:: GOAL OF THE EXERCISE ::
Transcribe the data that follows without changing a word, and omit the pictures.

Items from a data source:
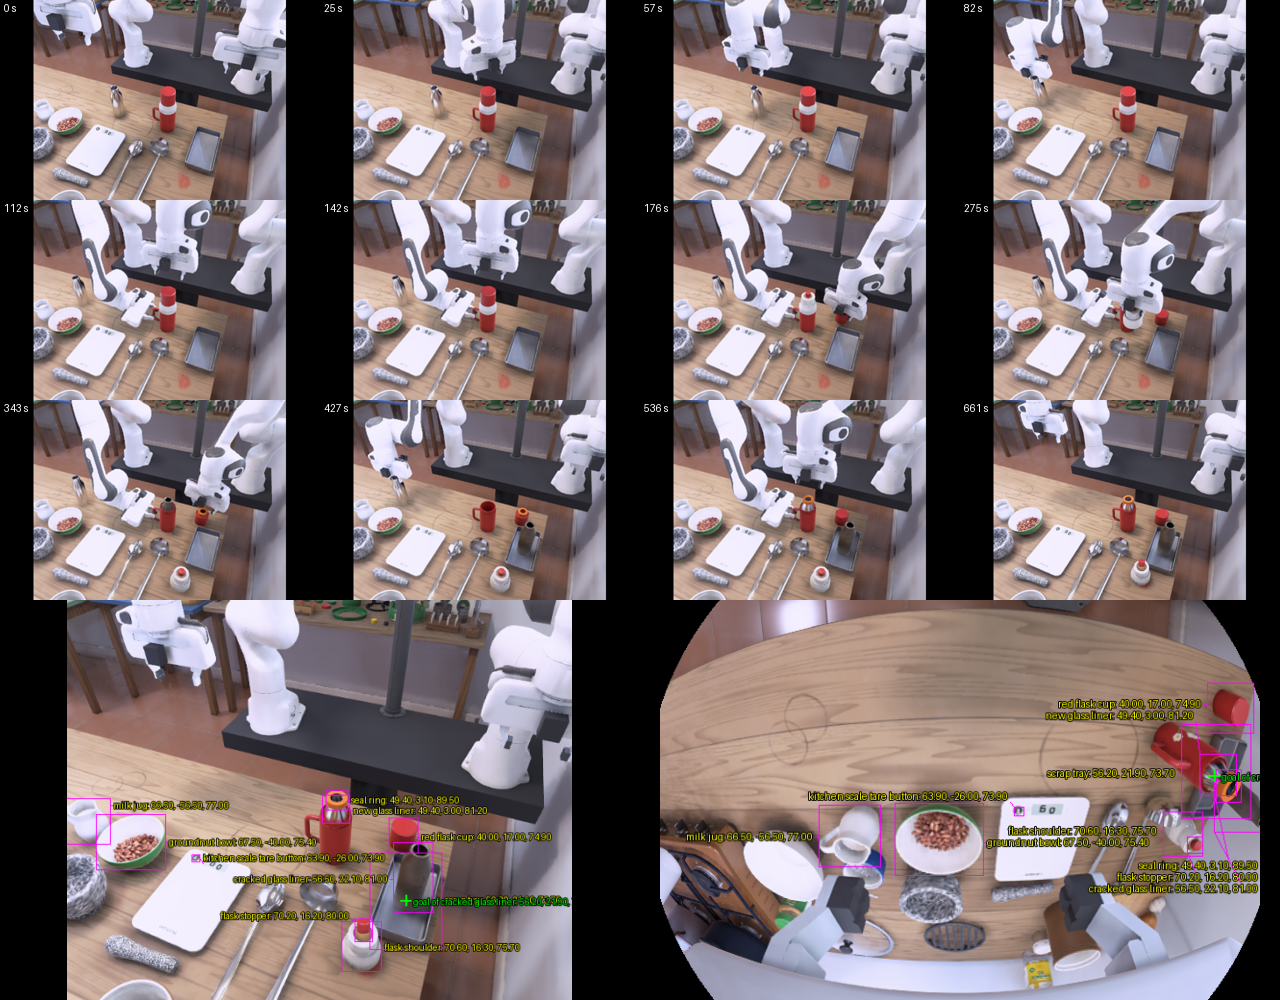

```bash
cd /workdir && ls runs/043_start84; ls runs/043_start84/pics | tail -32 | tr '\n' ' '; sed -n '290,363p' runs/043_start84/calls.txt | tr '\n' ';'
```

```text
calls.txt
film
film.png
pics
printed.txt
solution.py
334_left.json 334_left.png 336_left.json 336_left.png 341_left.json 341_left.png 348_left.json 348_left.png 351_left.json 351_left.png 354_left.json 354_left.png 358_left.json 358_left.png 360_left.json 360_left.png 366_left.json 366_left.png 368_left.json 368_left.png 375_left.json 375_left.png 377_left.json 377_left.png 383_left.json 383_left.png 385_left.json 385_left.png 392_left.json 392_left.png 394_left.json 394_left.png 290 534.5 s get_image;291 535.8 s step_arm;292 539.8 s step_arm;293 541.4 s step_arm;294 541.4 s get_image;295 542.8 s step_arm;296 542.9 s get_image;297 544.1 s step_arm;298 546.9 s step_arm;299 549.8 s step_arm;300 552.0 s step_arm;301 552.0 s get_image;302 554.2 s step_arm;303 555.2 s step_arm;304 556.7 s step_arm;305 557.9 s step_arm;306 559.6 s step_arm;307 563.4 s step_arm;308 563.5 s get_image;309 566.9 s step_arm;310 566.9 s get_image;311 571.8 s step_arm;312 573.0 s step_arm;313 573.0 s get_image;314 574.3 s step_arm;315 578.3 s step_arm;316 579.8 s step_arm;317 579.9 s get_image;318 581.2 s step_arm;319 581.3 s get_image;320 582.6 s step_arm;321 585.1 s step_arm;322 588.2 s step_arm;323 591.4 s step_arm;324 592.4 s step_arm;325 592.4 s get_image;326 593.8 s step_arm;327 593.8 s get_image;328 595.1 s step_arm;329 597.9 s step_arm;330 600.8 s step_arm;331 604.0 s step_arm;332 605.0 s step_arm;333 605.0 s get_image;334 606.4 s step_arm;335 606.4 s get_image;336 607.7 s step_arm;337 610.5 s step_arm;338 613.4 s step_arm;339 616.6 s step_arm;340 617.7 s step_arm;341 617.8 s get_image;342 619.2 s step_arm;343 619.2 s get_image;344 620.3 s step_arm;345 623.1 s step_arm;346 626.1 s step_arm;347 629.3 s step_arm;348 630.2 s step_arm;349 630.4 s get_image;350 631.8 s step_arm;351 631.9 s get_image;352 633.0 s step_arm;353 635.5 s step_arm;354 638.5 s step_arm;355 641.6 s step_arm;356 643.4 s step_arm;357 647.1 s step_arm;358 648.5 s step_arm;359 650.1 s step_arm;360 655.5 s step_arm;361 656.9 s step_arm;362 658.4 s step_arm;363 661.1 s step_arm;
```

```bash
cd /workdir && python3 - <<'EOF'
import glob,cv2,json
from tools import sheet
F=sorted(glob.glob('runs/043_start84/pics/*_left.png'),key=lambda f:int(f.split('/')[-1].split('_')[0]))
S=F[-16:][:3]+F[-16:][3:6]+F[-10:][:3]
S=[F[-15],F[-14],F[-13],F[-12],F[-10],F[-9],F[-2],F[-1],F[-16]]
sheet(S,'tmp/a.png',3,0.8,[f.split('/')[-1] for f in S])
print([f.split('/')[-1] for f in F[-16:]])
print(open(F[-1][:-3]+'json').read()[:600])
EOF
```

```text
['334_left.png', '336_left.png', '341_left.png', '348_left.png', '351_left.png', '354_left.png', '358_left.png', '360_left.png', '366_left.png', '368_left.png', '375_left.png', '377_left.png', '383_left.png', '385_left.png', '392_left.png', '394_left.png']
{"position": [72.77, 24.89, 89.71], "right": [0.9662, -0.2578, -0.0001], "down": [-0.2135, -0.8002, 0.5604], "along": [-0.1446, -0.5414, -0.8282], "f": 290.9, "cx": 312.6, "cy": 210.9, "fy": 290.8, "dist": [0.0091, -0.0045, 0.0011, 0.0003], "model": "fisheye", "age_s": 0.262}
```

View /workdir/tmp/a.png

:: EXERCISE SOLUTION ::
```bash
cd /workdir && ls runs/043_start84; ls runs/043_start84/pics | tail -32 | tr '\n' ' '; sed -n '290,363p' runs/043_start84/calls.txt | tr '\n' ';'
```

```text
calls.txt
film
film.png
pics
printed.txt
solution.py
334_left.json 334_left.png 336_left.json 336_left.png 341_left.json 341_left.png 348_left.json 348_left.png 351_left.json 351_left.png 354_left.json 354_left.png 358_left.json 358_left.png 360_left.json 360_left.png 366_left.json 366_left.png 368_left.json 368_left.png 375_left.json 375_left.png 377_left.json 377_left.png 383_left.json 383_left.png 385_left.json 385_left.png 392_left.json 392_left.png 394_left.json 394_left.png 290 534.5 s get_image;291 535.8 s step_arm;292 539.8 s step_arm;293 541.4 s step_arm;294 541.4 s get_image;295 542.8 s step_arm;296 542.9 s get_image;297 544.1 s step_arm;298 546.9 s step_arm;299 549.8 s step_arm;300 552.0 s step_arm;301 552.0 s get_image;302 554.2 s step_arm;303 555.2 s step_arm;304 556.7 s step_arm;305 557.9 s step_arm;306 559.6 s step_arm;307 563.4 s step_arm;308 563.5 s get_image;309 566.9 s step_arm;310 566.9 s get_image;311 571.8 s step_arm;312 573.0 s step_arm;313 573.0 s get_image;314 574.3 s step_arm;315 578.3 s step_arm;316 579.8 s step_arm;317 579.9 s get_image;318 581.2 s step_arm;319 581.3 s get_image;320 582.6 s step_arm;321 585.1 s step_arm;322 588.2 s step_arm;323 591.4 s step_arm;324 592.4 s step_arm;325 592.4 s get_image;326 593.8 s step_arm;327 593.8 s get_image;328 595.1 s step_arm;329 597.9 s step_arm;330 600.8 s step_arm;331 604.0 s step_arm;332 605.0 s step_arm;333 605.0 s get_image;334 606.4 s step_arm;335 606.4 s get_image;336 607.7 s step_arm;337 610.5 s step_arm;338 613.4 s step_arm;339 616.6 s step_arm;340 617.7 s step_arm;341 617.8 s get_image;342 619.2 s step_arm;343 619.2 s get_image;344 620.3 s step_arm;345 623.1 s step_arm;346 626.1 s step_arm;347 629.3 s step_arm;348 630.2 s step_arm;349 630.4 s get_image;350 631.8 s step_arm;351 631.9 s get_image;352 633.0 s step_arm;353 635.5 s step_arm;354 638.5 s step_arm;355 641.6 s step_arm;356 643.4 s step_arm;357 647.1 s step_arm;358 648.5 s step_arm;359 650.1 s step_arm;360 655.5 s step_arm;361 656.9 s step_arm;362 658.4 s step_arm;363 661.1 s step_arm;
```

```bash
cd /workdir && python3 - <<'EOF'
import glob,cv2,json
from tools import sheet
F=sorted(glob.glob('runs/043_start84/pics/*_left.png'),key=lambda f:int(f.split('/')[-1].split('_')[0]))
S=F[-16:][:3]+F[-16:][3:6]+F[-10:][:3]
S=[F[-15],F[-14],F[-13],F[-12],F[-10],F[-9],F[-2],F[-1],F[-16]]
sheet(S,'tmp/a.png',3,0.8,[f.split('/')[-1] for f in S])
print([f.split('/')[-1] for f in F[-16:]])
print(open(F[-1][:-3]+'json').read()[:600])
EOF
```

```text
['334_left.png', '336_left.png', '341_left.png', '348_left.png', '351_left.png', '354_left.png', '358_left.png', '360_left.png', '366_left.png', '368_left.png', '375_left.png', '377_left.png', '383_left.png', '385_left.png', '392_left.png', '394_left.png']
{"position": [72.77, 24.89, 89.71], "right": [0.9662, -0.2578, -0.0001], "down": [-0.2135, -0.8002, 0.5604], "along": [-0.1446, -0.5414, -0.8282], "f": 290.9, "cx": 312.6, "cy": 210.9, "fy": 290.8, "dist": [0.0091, -0.0045, 0.0011, 0.0003], "model": "fisheye", "age_s": 0.262}
```

View /workdir/tmp/a.png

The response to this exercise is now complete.